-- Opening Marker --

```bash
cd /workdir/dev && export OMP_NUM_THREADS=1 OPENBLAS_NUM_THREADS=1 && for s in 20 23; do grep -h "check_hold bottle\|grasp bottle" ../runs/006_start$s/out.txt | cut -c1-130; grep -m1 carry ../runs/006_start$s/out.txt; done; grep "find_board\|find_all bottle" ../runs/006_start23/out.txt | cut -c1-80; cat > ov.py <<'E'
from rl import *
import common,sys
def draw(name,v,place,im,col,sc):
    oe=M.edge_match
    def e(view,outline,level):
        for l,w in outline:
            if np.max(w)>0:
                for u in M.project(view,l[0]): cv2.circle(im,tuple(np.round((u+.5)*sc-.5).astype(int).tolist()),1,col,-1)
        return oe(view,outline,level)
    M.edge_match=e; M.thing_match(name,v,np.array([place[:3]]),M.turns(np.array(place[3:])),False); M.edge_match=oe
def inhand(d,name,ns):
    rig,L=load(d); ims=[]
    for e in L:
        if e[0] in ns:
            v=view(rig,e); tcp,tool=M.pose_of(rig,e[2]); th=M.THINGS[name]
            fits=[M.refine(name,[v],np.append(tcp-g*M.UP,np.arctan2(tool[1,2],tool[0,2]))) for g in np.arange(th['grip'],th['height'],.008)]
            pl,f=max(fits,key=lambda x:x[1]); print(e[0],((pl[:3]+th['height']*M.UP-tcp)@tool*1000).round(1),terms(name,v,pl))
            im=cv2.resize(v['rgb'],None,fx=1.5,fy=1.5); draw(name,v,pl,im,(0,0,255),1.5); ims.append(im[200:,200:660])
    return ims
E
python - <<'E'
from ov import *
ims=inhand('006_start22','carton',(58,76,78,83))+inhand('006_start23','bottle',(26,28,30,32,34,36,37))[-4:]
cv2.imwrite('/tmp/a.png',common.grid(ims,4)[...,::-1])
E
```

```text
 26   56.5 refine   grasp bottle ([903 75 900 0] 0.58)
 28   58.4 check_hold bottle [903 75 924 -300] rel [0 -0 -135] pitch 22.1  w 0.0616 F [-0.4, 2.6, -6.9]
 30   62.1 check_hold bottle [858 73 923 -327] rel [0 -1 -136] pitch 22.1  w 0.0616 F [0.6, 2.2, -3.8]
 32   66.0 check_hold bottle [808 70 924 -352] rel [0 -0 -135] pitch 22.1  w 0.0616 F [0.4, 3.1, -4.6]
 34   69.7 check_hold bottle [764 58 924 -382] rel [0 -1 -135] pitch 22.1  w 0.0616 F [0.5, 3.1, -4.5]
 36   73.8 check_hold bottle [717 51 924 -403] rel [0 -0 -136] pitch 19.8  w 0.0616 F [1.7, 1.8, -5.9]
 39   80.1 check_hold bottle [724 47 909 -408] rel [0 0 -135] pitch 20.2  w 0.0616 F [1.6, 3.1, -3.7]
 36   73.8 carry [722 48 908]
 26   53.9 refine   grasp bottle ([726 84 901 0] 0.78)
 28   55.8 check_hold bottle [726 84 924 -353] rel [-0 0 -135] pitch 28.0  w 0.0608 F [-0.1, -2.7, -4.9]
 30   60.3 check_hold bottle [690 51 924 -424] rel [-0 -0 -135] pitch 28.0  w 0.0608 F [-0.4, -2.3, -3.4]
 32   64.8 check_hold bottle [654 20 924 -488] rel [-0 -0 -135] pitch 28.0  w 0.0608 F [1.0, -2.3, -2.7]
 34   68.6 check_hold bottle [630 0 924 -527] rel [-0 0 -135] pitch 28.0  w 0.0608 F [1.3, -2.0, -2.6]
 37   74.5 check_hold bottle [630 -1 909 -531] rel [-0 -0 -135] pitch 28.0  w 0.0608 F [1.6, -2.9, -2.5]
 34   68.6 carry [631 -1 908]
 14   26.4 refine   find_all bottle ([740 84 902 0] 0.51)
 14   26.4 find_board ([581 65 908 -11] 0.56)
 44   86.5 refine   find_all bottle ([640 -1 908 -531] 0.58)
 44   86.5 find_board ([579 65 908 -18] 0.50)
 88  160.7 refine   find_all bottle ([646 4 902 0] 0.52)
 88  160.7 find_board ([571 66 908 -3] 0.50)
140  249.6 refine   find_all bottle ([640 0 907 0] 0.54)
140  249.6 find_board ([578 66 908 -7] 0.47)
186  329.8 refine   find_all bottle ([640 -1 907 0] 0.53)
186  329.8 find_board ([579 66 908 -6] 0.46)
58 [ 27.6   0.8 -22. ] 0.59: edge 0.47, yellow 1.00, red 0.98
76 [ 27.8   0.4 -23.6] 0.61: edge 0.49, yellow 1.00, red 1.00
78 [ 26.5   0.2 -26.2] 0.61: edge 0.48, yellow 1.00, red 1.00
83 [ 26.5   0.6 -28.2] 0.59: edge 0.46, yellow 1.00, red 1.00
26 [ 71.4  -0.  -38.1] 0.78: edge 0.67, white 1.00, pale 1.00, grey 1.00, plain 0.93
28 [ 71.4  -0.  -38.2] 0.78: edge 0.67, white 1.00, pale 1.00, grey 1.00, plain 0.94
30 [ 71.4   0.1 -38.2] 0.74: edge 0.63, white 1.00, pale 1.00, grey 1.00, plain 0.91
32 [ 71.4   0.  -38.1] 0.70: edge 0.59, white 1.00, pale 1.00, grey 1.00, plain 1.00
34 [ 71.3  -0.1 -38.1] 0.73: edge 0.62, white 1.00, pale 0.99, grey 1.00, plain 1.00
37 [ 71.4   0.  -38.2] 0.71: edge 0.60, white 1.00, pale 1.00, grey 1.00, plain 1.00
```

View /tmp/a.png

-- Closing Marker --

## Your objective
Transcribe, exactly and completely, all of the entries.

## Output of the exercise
```bash
cd /workdir/dev && export OMP_NUM_THREADS=1 OPENBLAS_NUM_THREADS=1 && for s in 20 23; do grep -h "check_hold bottle\|grasp bottle" ../runs/006_start$s/out.txt | cut -c1-130; grep -m1 carry ../runs/006_start$s/out.txt; done; grep "find_board\|find_all bottle" ../runs/006_start23/out.txt | cut -c1-80; cat > ov.py <<'E'
from rl import *
import common,sys
def draw(name,v,place,im,col,sc):
    oe=M.edge_match
    def e(view,outline,level):
        for l,w in outline:
            if np.max(w)>0:
                for u in M.project(view,l[0]): cv2.circle(im,tuple(np.round((u+.5)*sc-.5).astype(int).tolist()),1,col,-1)
        return oe(view,outline,level)
    M.edge_match=e; M.thing_match(name,v,np.array([place[:3]]),M.turns(np.array(place[3:])),False); M.edge_match=oe
def inhand(d,name,ns):
    rig,L=load(d); ims=[]
    for e in L:
        if e[0] in ns:
            v=view(rig,e); tcp,tool=M.pose_of(rig,e[2]); th=M.THINGS[name]
            fits=[M.refine(name,[v],np.append(tcp-g*M.UP,np.arctan2(tool[1,2],tool[0,2]))) for g in np.arange(th['grip'],th['height'],.008)]
            pl,f=max(fits,key=lambda x:x[1]); print(e[0],((pl[:3]+th['height']*M.UP-tcp)@tool*1000).round(1),terms(name,v,pl))
            im=cv2.resize(v['rgb'],None,fx=1.5,fy=1.5); draw(name,v,pl,im,(0,0,255),1.5); ims.append(im[200:,200:660])
    return ims
E
python - <<'E'
from ov import *
ims=inhand('006_start22','carton',(58,76,78,83))+inhand('006_start23','bottle',(26,28,30,32,34,36,37))[-4:]
cv2.imwrite('/tmp/a.png',common.grid(ims,4)[...,::-1])
E
```

```text
 26   56.5 refine   grasp bottle ([903 75 900 0] 0.58)
 28   58.4 check_hold bottle [903 75 924 -300] rel [0 -0 -135] pitch 22.1  w 0.0616 F [-0.4, 2.6, -6.9]
 30   62.1 check_hold bottle [858 73 923 -327] rel [0 -1 -136] pitch 22.1  w 0.0616 F [0.6, 2.2, -3.8]
 32   66.0 check_hold bottle [808 70 924 -352] rel [0 -0 -135] pitch 22.1  w 0.0616 F [0.4, 3.1, -4.6]
 34   69.7 check_hold bottle [764 58 924 -382] rel [0 -1 -135] pitch 22.1  w 0.0616 F [0.5, 3.1, -4.5]
 36   73.8 check_hold bottle [717 51 924 -403] rel [0 -0 -136] pitch 19.8  w 0.0616 F [1.7, 1.8, -5.9]
 39   80.1 check_hold bottle [724 47 909 -408] rel [0 0 -135] pitch 20.2  w 0.0616 F [1.6, 3.1, -3.7]
 36   73.8 carry [722 48 908]
 26   53.9 refine   grasp bottle ([726 84 901 0] 0.78)
 28   55.8 check_hold bottle [726 84 924 -353] rel [-0 0 -135] pitch 28.0  w 0.0608 F [-0.1, -2.7, -4.9]
 30   60.3 check_hold bottle [690 51 924 -424] rel [-0 -0 -135] pitch 28.0  w 0.0608 F [-0.4, -2.3, -3.4]
 32   64.8 check_hold bottle [654 20 924 -488] rel [-0 -0 -135] pitch 28.0  w 0.0608 F [1.0, -2.3, -2.7]
 34   68.6 check_hold bottle [630 0 924 -527] rel [-0 0 -135] pitch 28.0  w 0.0608 F [1.3, -2.0, -2.6]
 37   74.5 check_hold bottle [630 -1 909 -531] rel [-0 -0 -135] pitch 28.0  w 0.0608 F [1.6, -2.9, -2.5]
 34   68.6 carry [631 -1 908]
 14   26.4 refine   find_all bottle ([740 84 902 0] 0.51)
 14   26.4 find_board ([581 65 908 -11] 0.56)
 44   86.5 refine   find_all bottle ([640 -1 908 -531] 0.58)
 44   86.5 find_board ([579 65 908 -18] 0.50)
 88  160.7 refine   find_all bottle ([646 4 902 0] 0.52)
 88  160.7 find_board ([571 66 908 -3] 0.50)
140  249.6 refine   find_all bottle ([640 0 907 0] 0.54)
140  249.6 find_board ([578 66 908 -7] 0.47)
186  329.8 refine   find_all bottle ([640 -1 907 0] 0.53)
186  329.8 find_board ([579 66 908 -6] 0.46)
58 [ 27.6   0.8 -22. ] 0.59: edge 0.47, yellow 1.00, red 0.98
76 [ 27.8   0.4 -23.6] 0.61: edge 0.49, yellow 1.00, red 1.00
78 [ 26.5   0.2 -26.2] 0.61: edge 0.48, yellow 1.00, red 1.00
83 [ 26.5   0.6 -28.2] 0.59: edge 0.46, yellow 1.00, red 1.00
26 [ 71.4  -0.  -38.1] 0.78: edge 0.67, white 1.00, pale 1.00, grey 1.00, plain 0.93
28 [ 71.4  -0.  -38.2] 0.78: edge 0.67, white 1.00, pale 1.00, grey 1.00, plain 0.94
30 [ 71.4   0.1 -38.2] 0.74: edge 0.63, white 1.00, pale 1.00, grey 1.00, plain 0.91
32 [ 71.4   0.  -38.1] 0.70: edge 0.59, white 1.00, pale 1.00, grey 1.00, plain 1.00
34 [ 71.3  -0.1 -38.1] 0.73: edge 0.62, white 1.00, pale 0.99, grey 1.00, plain 1.00
37 [ 71.4   0.  -38.2] 0.71: edge 0.60, white 1.00, pale 1.00, grey 1.00, plain 1.00
```

View /tmp/a.png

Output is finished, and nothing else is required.